Waterlogging

Poorly drained or waterlogged soils lack the interconnected air spaces and large pores that are essential for the movement of water and gases, and the growth of plant roots.

Waterlogging occurs when soil becomes saturated (soil pores are full of water) because excess water cannot drain away or the groundwater level rises to near the surface. This may be caused by excessive rainfall, poor irrigation management, seepage, and groundwater recharge resulting in a rising watertable.

The effect of waterlogging in the field is extremely complex, with soil physical and chemical properties interacting with the duration and depth of waterlogging, waterlogging frequency, and the growth stage and nutritional status of plants.

Soil water drainage

Soils that allow water to enter and drain from the profile at rates suited to the selected land use are ideal.

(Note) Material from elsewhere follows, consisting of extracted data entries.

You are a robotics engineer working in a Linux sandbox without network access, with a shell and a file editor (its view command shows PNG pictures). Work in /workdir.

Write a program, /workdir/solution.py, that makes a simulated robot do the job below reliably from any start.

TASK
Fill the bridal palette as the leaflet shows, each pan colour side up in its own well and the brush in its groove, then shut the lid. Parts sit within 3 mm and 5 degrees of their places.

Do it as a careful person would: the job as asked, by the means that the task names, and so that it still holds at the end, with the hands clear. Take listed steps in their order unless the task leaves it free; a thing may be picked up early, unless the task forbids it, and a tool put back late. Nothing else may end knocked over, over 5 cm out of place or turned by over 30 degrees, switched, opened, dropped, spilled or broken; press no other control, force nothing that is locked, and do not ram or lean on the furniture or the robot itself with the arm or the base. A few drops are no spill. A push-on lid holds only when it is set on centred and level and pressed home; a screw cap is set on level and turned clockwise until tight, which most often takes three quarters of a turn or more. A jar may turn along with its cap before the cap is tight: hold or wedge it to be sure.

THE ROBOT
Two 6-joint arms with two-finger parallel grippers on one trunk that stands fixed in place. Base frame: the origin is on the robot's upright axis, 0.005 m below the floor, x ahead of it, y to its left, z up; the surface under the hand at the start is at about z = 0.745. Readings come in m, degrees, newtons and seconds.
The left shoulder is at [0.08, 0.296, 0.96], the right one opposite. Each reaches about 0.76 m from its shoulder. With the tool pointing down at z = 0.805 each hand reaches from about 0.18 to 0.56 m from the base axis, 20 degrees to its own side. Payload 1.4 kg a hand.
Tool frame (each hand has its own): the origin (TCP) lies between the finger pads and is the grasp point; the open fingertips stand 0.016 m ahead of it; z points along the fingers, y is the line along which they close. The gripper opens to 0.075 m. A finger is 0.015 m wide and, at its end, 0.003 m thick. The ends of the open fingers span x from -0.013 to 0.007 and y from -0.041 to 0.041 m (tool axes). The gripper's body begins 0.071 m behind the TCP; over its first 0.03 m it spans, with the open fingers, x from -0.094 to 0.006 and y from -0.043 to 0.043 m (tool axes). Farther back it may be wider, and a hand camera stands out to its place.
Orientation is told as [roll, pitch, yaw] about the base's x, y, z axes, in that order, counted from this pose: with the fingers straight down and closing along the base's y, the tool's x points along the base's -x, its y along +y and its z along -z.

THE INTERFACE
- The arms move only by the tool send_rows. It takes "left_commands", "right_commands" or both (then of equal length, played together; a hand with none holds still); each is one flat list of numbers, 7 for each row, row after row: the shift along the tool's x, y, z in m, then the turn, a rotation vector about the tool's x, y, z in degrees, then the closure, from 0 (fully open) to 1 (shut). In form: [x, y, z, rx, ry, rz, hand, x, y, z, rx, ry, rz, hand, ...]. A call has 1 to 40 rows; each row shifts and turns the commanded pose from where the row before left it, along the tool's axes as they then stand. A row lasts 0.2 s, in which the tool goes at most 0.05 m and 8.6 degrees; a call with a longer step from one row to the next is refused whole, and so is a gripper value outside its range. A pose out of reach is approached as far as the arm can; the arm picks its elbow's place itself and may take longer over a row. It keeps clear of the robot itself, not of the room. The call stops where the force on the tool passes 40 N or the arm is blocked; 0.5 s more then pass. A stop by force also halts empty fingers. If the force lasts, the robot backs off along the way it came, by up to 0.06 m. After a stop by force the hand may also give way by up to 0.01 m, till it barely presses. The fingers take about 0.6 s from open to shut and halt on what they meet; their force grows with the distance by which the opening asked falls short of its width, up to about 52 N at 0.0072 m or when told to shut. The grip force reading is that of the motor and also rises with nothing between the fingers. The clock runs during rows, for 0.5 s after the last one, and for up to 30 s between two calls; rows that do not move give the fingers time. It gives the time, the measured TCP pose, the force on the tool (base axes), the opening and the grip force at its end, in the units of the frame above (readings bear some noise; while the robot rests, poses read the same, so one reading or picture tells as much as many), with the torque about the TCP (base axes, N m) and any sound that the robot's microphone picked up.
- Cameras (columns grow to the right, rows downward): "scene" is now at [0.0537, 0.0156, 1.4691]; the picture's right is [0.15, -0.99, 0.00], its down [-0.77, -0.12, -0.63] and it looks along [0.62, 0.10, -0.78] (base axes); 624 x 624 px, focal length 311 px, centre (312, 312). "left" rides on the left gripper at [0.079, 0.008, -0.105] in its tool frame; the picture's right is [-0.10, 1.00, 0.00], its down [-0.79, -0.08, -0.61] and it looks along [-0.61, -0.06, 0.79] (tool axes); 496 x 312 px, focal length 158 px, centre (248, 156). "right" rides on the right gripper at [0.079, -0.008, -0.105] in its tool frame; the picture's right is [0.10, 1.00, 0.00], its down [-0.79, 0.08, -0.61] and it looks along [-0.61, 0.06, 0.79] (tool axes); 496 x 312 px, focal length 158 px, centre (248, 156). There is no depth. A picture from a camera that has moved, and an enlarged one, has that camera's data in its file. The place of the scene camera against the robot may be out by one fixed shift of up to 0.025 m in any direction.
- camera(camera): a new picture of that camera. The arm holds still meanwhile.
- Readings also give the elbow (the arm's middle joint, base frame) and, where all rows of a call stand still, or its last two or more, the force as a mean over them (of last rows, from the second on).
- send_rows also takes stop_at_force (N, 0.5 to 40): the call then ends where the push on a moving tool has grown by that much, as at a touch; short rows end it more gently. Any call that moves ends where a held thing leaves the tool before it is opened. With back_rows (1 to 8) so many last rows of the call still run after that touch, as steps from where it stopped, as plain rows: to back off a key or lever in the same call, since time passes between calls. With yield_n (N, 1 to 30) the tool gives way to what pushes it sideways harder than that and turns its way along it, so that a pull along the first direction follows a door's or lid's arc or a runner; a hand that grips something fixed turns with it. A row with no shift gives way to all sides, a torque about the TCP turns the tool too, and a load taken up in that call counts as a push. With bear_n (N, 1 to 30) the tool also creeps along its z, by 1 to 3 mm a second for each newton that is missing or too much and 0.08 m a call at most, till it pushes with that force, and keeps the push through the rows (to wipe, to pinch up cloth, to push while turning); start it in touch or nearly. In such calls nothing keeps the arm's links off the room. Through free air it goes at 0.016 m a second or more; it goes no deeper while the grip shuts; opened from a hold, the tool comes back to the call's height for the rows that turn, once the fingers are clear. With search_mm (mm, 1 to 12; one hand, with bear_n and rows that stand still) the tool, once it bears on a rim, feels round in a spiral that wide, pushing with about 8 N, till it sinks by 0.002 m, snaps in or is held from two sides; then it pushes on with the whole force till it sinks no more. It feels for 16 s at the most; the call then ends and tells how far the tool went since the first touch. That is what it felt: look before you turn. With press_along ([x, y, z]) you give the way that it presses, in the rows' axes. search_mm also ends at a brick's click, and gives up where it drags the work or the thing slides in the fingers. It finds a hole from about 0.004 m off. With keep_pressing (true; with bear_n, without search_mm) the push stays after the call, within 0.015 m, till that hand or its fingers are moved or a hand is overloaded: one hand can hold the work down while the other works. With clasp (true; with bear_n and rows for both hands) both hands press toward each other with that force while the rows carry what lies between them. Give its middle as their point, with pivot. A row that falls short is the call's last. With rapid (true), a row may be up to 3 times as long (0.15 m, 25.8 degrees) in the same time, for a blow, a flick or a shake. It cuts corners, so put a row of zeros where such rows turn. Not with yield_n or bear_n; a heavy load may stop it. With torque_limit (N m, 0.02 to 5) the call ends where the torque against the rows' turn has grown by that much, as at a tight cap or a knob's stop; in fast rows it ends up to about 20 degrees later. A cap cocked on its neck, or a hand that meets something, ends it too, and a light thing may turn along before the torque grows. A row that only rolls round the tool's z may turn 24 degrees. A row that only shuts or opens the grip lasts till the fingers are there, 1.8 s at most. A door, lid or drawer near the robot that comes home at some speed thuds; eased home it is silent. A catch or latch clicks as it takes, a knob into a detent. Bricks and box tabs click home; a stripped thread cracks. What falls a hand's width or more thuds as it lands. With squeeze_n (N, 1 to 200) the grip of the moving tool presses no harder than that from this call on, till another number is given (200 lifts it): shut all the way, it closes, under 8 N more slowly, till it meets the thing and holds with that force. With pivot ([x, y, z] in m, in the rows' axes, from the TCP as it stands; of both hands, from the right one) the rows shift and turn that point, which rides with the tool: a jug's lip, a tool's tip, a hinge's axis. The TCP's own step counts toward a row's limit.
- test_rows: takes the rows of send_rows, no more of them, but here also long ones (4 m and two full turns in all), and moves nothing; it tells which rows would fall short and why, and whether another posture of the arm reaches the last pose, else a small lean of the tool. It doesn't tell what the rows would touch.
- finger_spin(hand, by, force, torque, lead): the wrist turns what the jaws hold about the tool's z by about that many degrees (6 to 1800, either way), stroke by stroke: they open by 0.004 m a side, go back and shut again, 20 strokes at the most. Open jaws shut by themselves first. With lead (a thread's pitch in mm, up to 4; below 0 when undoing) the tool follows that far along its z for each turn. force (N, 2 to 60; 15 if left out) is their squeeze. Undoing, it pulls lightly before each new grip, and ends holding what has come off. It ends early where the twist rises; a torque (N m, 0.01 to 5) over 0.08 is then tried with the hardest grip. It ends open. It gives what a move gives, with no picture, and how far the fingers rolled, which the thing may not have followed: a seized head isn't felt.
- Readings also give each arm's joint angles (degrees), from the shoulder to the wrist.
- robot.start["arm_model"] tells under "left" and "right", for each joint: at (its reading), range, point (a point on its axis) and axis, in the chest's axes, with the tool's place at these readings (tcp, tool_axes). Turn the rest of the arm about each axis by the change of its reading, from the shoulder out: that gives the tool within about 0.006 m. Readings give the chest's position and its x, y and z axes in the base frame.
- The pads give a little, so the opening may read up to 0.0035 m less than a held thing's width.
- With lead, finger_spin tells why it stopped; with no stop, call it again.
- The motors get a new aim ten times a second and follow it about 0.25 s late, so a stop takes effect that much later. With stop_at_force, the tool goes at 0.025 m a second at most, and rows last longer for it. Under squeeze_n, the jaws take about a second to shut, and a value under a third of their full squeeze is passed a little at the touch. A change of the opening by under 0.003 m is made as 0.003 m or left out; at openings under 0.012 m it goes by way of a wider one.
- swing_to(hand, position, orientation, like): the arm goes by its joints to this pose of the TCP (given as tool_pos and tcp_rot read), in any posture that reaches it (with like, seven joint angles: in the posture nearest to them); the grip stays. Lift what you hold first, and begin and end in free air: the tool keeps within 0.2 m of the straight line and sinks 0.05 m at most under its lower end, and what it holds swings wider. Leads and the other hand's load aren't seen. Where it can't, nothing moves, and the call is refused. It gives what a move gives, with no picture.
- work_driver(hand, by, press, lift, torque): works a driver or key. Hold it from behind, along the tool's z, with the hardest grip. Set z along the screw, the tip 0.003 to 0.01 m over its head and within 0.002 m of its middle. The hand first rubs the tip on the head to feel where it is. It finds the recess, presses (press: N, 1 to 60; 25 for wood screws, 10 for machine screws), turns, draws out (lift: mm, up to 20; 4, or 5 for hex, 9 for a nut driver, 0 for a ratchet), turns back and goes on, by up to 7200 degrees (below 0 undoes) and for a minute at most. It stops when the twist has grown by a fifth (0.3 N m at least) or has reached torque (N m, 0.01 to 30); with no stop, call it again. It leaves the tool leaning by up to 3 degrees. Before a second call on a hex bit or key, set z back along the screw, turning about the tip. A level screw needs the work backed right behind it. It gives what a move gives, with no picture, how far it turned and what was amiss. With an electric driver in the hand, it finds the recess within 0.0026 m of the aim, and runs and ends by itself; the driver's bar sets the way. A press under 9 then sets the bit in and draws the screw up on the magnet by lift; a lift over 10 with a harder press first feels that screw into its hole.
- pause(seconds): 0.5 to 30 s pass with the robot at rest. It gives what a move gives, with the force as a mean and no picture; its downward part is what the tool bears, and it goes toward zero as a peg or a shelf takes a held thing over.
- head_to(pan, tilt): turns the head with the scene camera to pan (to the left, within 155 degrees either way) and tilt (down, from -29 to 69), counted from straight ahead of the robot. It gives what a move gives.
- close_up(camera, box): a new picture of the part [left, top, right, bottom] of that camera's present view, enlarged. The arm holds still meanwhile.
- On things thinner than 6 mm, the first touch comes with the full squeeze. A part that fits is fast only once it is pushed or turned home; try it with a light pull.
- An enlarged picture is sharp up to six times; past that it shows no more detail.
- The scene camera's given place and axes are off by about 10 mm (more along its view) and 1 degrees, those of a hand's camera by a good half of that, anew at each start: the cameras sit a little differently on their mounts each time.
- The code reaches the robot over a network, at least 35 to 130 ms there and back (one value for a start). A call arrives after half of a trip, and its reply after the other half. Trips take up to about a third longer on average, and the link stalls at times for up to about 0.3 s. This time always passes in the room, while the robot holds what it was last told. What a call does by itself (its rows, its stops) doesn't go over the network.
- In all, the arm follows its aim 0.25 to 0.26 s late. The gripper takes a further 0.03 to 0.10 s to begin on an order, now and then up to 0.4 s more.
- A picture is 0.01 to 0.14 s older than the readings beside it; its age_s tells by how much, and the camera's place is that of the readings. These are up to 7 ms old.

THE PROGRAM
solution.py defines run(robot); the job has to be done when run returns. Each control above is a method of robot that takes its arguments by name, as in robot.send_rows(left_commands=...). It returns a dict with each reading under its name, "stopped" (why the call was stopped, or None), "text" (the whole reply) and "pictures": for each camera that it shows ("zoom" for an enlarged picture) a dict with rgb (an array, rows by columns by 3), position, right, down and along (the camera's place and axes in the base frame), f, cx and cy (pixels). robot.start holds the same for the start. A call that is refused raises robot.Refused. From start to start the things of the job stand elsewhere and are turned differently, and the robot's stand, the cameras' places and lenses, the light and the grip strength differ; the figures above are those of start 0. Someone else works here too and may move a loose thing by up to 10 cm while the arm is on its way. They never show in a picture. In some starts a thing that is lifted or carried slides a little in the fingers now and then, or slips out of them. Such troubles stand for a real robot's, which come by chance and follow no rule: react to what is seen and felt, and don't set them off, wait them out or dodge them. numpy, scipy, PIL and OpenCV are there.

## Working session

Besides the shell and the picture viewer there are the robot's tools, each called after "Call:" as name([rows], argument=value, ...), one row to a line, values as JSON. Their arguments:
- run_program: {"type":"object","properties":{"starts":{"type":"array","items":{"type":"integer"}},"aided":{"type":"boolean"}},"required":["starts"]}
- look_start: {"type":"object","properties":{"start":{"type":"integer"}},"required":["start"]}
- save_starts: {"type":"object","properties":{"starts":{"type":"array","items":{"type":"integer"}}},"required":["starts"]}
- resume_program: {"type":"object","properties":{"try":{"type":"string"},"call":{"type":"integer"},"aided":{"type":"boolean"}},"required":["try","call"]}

This means maintaining a soil which allows rapid entry of water (infiltration) and percolation (movement of water downwards through the soil) and is free of layers where permeability decreases.

Deep drainage refers to water that moves below the root zone of plants and recharges groundwater. This has the potential to cause rising water tables (inducing dryland salinity in some areas) and may increase the hydraulic gradient causing saline groundwater to flow into river systems, reducing water quality. Excessive deep drainage can also cause lateral flow and discharge.

Water moves into and through soil in response to hydraulic pressure gradients. These gradients may develop as a result of suction forces (water entry into a dry soil) or gravity (water entry in wet soil). This can result in either vertical (downward or upward) or horizontal (lateral) flow. The downward flow of water is primarily driven by gravity but as the soil surface dries out due to evaporation, water can move slowly upwards due to capillary action and diffusion. This kind of movement also occurs to some extent from groundwater and is called capillary rise (when groundwater is under a positive head, water can also be forced upwards as in artesian basins). Lateral flow occurs when water is unable to flow through an impermeable parent material such as rock or dense clay and is forced to flow sideways either on the surface of the impenetrable layer or within a more-permeable band between clay-rich layers.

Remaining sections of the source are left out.